Manchester City Football Club, a top-level English soccer team, faces more than 100 charges from the Premier League on the eve of Saturday’s Champions League final. Allegations include murky payments to a former coach, false financial reporting and obstructing the league’s investigation.

What is Manchester City accused of?
The league has brought 113 separate charges against the club addressing three main questions, according to Kieran Maguire, an expert in football finance at Liverpool University. First, that it made disguised payments to its coach in 2009-13, when current Italy coach Roberto Mancini was in charge.

The club is alleged to have disguised some payments to Mancini as consulting fees paid to another club owned by City Football Group, allowing it to conform with rules limiting the losses clubs can rack up.

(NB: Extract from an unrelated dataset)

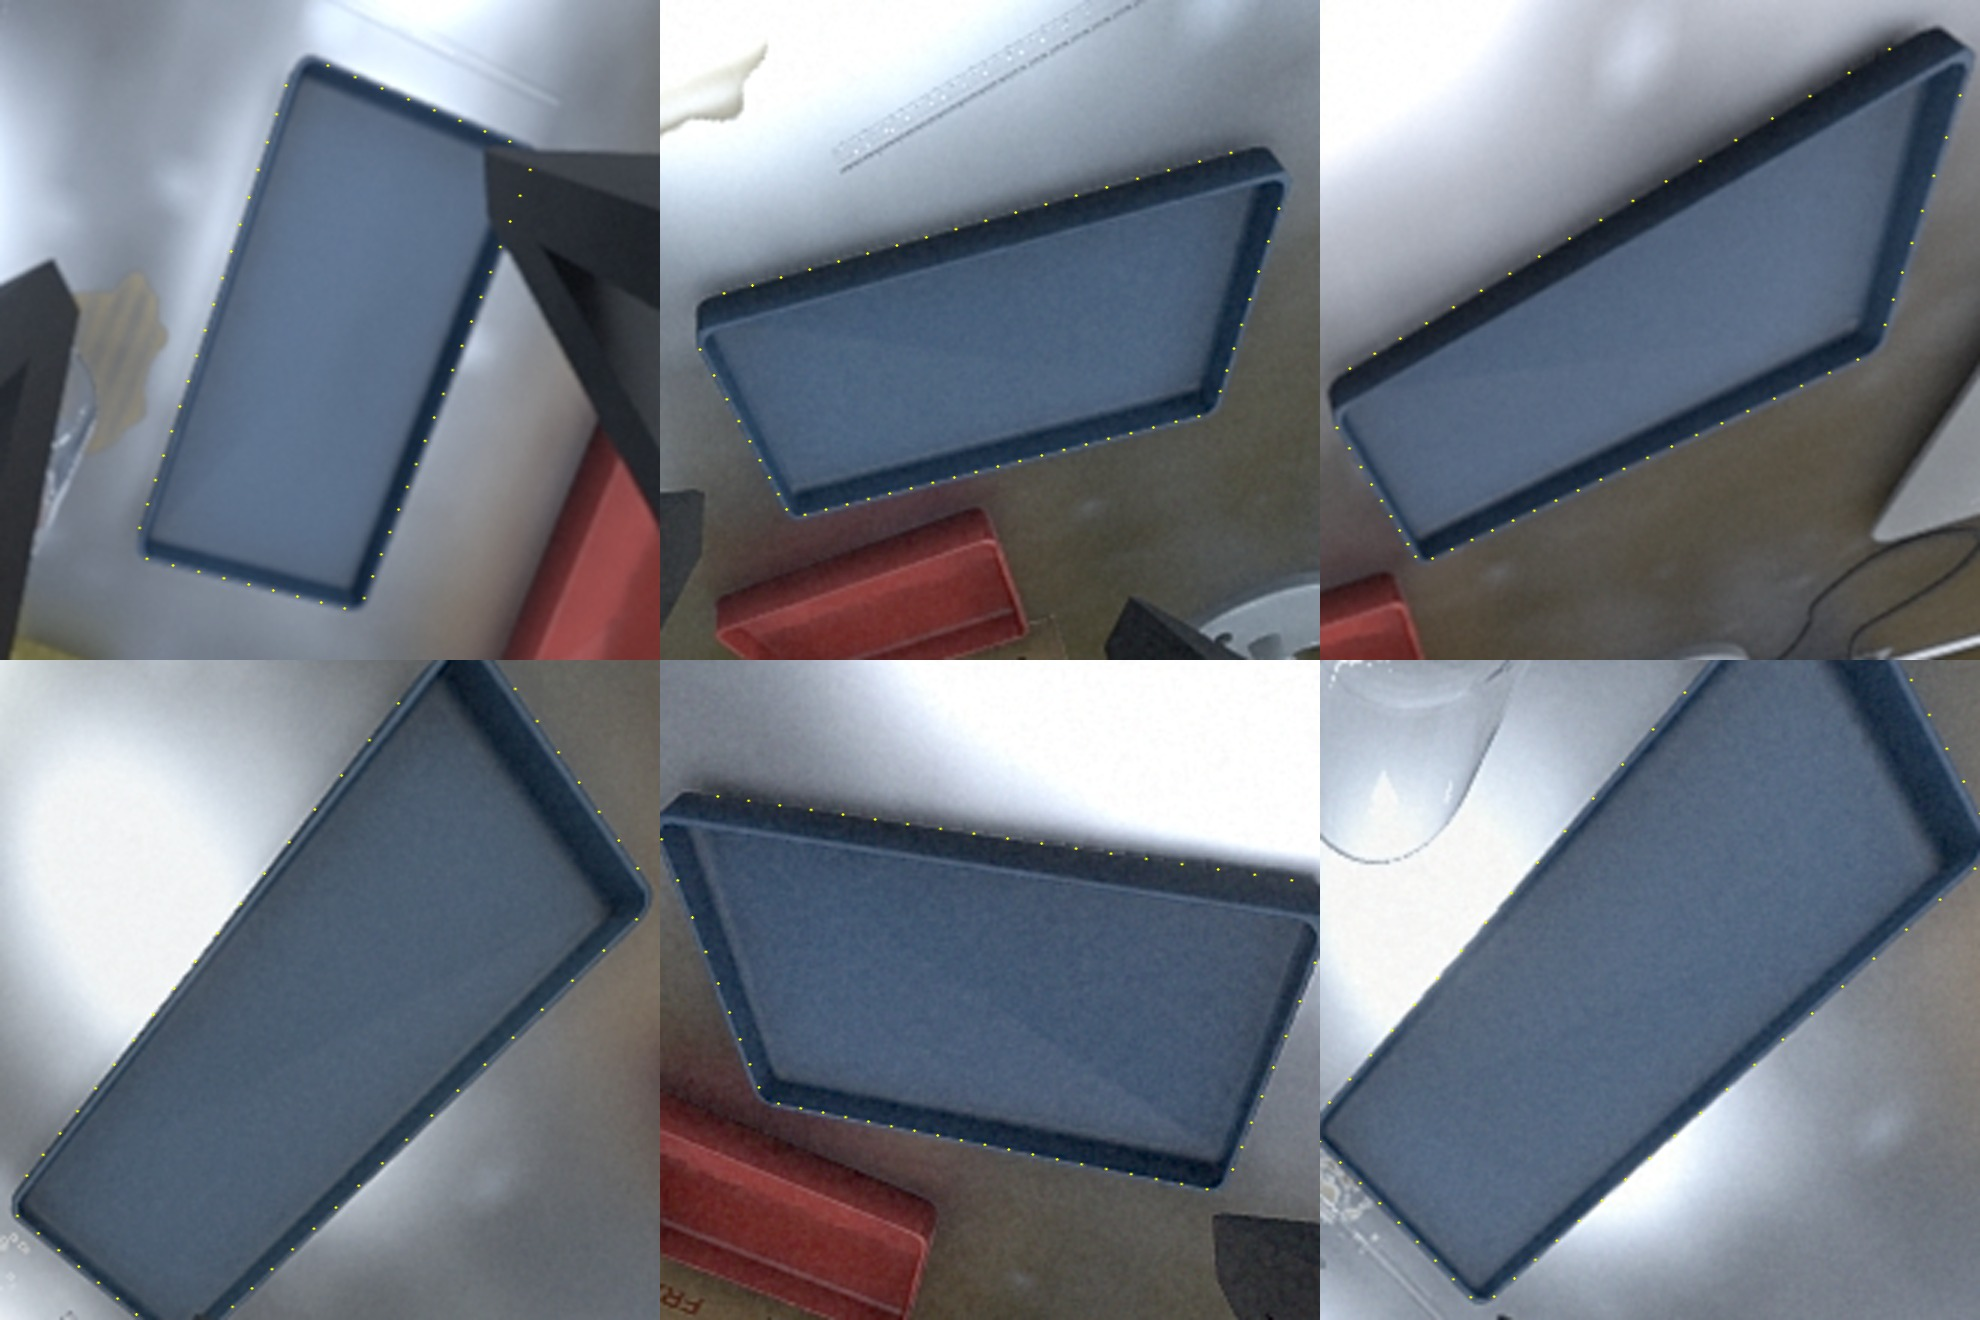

Second, that sponsorship money from Etihad Airways was in fact a hidden equity injection from Sheikh Mansour bin Zayed Al Nahyan, who owns both the airline and the club. That would amount to false financial reporting, according to the charges. And third, that City obstructed the league’s investigation.

Neither the club nor the Premier League responded to requests for comment.

Haven’t we heard all of this before?

Yes, these are substantially the same charges brought against City by Europe’s governing body, the Union of European Football Associations. In 2020 it barred the club from European competitions including the Champions League for two years. Manchester City successfully appealed the decision, however, because the allegations were time barred—although it did have to pay a €10 million ($11 million) fine for obstructing UEFA’s investigation.

“The Premier League is very determined about this,” Tom Murray, a sports lawyer at Mishcon de Reya in London, said. “There’s a feeling in football that Manchester City got away with it before UEFA.”

The English league doesn’t include the same time restrictions on bringing charges as UEFA; it brought the charges in February 2023, after the collapse of UEFA’s case. This is the first time it has charged a team for financial breaches.

Why would such a rich club do this?

Manchester City is owned by a family worth billions of dollars and that wealth has funded spectacular success on the football field. It’s won the Premier League in five of the past six seasons and is favorite to win Europe’s biggest event, the Champions League, this year. Spending restrictions designed to stop clubs going bust, however, have made it hard for the owners to inject money into the club, with wages and transfers having to be kept below 70% of revenue. Company accounts show that Manchester City’s 2008 revenue, when Mansour bought the club, was just £82 million ($103 million), meaning that it couldn’t afford the top players it needed for success.

How badly could Manchester City be punished?

If found guilty of the charges the club could face severe penalties, Murray said, noting that it’s accused of false accounting, rather than of breaching spending limits.

Sanctions could include being stripped of titles, a points deduction and fines. Murray said that these could be applied to past seasons, removing some of City’s previous league victories. The most draconian penalties—such as demotion—are unlikely, both Murray and Maguire said, with fines or loss of points more probable. Some of the Premier League charges date back to 2009, Murray said, and a final decision probably won’t be reached for a couple of years.

Is the alleged misconduct unusual?
Far from it. Across Europe, clubs have been caught breaching financial rules or gaming the system to avoid doing so. Italy’s Juventus was docked points in May for inflating the value of some player swap deals, allowing it to report higher short-term profits.

The points deduction meant the club didn’t qualify for the big European competitions next year and it remains under investigation by Italy’s tax authorities. Juventus was also one of eight clubs fined by UEFA in September, along with giants like Paris Saint-Germain and AC Milan, for breaking financial rules.

The rules are meant to limit the money that very wealthy owners like Manchester City can inject into their clubs, protecting some venerable teams that struggle to compete. While that has helped to prevent the collapse of any Champions League side by reducing overspending, it’s also created incentives among wealthier teams to game the accounting.

“We could only find three Premier League teams that didn’t show obvious signs of financial distress,” Christina Philippou, an accounting lecturer and football finance expert at Portsmouth University, said. “You need money to win at football.”

Manchester City’s revenue has grown more than sevenfold since its 2008 takeover. How it found the money to fund its earlier success remains in question, casting a long shadow over Saturday’s final.